General information
- Location: State Highway 248, Katol taluka, Sonkhamb, Nagpur district, Maharashtra India
- Coordinates: 21°16′27″N 78°43′32″E﻿ / ﻿21.274259°N 78.725612°E
- Elevation: 403 metres (1,322 ft)
- System: Indian Railway Station
- Owner: Indian Railways
- Operator: West Central Railway
- Line: Bhopal–Nagpur section
- Platforms: 2
- Tracks: 2

Construction
- Structure type: Standard (on ground station)
- Parking: No
- Cycle facilities: No

Other information
- Status: Functioning
- Station code: SNKB

History
- Opened: 1884; 142 years ago

Services
| Preceding station | Indian Railways |  |  | Following station |
| Metpanjra towards Bhopal Junction |  | West Central Railway zoneBhopal–Nagpur section |  | Kohli towards Nagpur Junction |

= Sonkhamb railway station =

Railway station in Maharashtra

Sonkhamb railway station is a railway station of Bhopal–Nagpur section under Nagpur CR railway division of West Central Railway zone of Indian Railways.

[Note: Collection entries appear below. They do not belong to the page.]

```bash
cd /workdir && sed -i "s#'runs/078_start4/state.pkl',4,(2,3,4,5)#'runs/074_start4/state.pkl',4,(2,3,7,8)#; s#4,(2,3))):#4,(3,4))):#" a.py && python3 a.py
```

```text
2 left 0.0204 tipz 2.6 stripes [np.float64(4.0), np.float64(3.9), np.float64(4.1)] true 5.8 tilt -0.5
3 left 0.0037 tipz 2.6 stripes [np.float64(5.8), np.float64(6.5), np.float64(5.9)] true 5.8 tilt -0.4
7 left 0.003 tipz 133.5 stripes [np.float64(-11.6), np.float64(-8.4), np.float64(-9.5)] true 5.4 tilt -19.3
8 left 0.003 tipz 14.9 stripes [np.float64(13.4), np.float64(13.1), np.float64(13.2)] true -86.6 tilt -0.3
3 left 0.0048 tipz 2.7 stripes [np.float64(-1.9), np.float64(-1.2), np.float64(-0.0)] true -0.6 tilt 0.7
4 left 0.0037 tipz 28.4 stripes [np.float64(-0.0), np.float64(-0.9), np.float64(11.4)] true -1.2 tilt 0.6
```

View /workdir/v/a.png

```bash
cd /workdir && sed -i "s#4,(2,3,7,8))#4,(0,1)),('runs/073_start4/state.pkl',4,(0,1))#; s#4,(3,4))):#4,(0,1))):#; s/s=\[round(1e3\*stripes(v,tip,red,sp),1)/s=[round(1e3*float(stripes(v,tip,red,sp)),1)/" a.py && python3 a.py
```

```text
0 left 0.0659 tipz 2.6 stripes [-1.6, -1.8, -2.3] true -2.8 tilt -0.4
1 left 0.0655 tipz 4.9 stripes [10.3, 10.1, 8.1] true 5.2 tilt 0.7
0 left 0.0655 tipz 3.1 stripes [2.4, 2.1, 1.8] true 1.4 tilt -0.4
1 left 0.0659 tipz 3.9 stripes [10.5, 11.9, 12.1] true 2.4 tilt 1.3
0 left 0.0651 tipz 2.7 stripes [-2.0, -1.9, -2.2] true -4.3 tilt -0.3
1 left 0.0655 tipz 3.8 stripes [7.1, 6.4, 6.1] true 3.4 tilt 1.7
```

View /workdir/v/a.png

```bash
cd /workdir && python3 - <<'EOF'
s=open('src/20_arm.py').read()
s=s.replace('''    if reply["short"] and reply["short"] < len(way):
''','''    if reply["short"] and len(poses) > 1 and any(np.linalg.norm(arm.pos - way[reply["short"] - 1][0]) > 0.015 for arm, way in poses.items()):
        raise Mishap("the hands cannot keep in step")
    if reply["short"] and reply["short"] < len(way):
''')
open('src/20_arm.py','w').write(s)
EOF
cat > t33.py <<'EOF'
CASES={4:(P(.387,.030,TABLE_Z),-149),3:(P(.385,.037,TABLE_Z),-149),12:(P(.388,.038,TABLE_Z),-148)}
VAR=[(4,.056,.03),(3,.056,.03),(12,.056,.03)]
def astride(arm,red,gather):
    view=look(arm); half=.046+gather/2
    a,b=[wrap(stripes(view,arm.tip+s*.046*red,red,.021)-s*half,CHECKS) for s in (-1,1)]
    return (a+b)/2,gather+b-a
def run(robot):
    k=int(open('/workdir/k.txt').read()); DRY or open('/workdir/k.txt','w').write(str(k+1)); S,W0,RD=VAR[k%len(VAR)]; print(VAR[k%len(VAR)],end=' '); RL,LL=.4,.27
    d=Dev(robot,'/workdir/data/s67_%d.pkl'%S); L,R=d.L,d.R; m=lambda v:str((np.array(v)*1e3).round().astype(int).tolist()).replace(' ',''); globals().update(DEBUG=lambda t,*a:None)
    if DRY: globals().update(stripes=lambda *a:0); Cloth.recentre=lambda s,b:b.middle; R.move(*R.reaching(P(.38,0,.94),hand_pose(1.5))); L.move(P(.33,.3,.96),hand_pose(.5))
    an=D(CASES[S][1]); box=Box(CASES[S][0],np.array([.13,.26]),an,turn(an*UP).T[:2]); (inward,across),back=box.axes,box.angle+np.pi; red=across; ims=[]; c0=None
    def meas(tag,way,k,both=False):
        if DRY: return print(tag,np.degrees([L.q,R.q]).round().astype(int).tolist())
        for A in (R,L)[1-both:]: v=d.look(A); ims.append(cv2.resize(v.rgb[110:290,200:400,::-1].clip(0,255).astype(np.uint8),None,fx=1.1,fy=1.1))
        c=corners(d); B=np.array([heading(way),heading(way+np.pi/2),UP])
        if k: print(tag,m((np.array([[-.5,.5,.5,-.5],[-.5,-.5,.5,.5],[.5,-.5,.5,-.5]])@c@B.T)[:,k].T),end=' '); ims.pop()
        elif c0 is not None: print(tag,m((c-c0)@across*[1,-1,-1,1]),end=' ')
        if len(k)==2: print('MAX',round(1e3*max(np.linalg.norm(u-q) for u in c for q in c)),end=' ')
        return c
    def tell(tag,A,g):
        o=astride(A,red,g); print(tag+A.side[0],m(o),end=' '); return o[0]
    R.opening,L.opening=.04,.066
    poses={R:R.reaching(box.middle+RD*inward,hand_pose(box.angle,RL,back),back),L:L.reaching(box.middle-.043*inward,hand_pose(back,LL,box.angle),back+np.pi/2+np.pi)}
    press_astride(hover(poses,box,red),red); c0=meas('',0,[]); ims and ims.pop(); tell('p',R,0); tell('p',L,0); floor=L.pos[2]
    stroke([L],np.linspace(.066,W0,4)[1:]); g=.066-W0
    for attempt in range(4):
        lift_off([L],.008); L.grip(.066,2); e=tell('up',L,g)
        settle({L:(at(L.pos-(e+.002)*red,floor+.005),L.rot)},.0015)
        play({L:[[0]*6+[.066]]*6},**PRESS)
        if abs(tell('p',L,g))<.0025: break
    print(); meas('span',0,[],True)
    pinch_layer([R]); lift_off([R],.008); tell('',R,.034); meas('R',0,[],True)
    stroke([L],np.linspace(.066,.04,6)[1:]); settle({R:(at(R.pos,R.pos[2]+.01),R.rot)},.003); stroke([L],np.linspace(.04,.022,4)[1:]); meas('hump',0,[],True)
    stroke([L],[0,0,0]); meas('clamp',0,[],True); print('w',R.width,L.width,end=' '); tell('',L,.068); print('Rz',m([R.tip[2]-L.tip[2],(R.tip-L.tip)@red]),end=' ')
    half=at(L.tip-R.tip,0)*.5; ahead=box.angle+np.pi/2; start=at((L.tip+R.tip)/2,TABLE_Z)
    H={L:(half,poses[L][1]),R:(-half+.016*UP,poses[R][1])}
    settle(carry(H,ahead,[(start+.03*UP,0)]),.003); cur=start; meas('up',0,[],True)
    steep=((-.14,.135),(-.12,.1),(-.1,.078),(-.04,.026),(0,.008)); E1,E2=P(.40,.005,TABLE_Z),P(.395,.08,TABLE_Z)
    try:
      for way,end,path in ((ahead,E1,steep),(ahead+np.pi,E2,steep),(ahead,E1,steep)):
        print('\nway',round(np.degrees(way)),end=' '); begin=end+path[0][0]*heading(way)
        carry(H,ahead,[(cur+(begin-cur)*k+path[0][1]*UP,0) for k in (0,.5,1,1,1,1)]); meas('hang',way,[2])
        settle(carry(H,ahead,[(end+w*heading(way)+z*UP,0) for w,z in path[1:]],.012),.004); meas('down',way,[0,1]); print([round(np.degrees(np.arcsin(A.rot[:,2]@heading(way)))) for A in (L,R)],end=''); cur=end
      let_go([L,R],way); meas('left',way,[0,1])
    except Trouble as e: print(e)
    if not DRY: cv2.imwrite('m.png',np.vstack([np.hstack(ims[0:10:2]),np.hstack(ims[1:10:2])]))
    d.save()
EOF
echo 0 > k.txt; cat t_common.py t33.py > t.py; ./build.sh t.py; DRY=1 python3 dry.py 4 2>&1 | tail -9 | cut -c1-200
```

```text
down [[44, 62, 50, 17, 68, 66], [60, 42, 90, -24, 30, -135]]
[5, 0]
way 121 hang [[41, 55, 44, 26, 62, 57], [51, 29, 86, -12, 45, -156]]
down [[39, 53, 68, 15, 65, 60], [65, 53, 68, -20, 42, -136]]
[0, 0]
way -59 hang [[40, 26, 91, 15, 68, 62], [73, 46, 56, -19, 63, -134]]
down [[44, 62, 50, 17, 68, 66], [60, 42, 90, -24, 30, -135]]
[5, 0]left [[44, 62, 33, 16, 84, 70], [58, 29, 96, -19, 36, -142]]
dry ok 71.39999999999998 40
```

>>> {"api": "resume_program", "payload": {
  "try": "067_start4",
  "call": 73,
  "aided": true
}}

The station is situated beside State Highway 248, Katol taluka at Sonkhamb in Nagpur district in the Indian state of Maharashtra.

==History==
The Bhopal–Itarsi line was opened by the Begum of Bhopal in 1884. Itarsi and Nagpur Junction railway station was linked in between 1923 and 1924. Electrification started in Bhopal–Itarsi section in 1988–89 and the rest Itarsi to Nagpur section was electrified in 1990–91.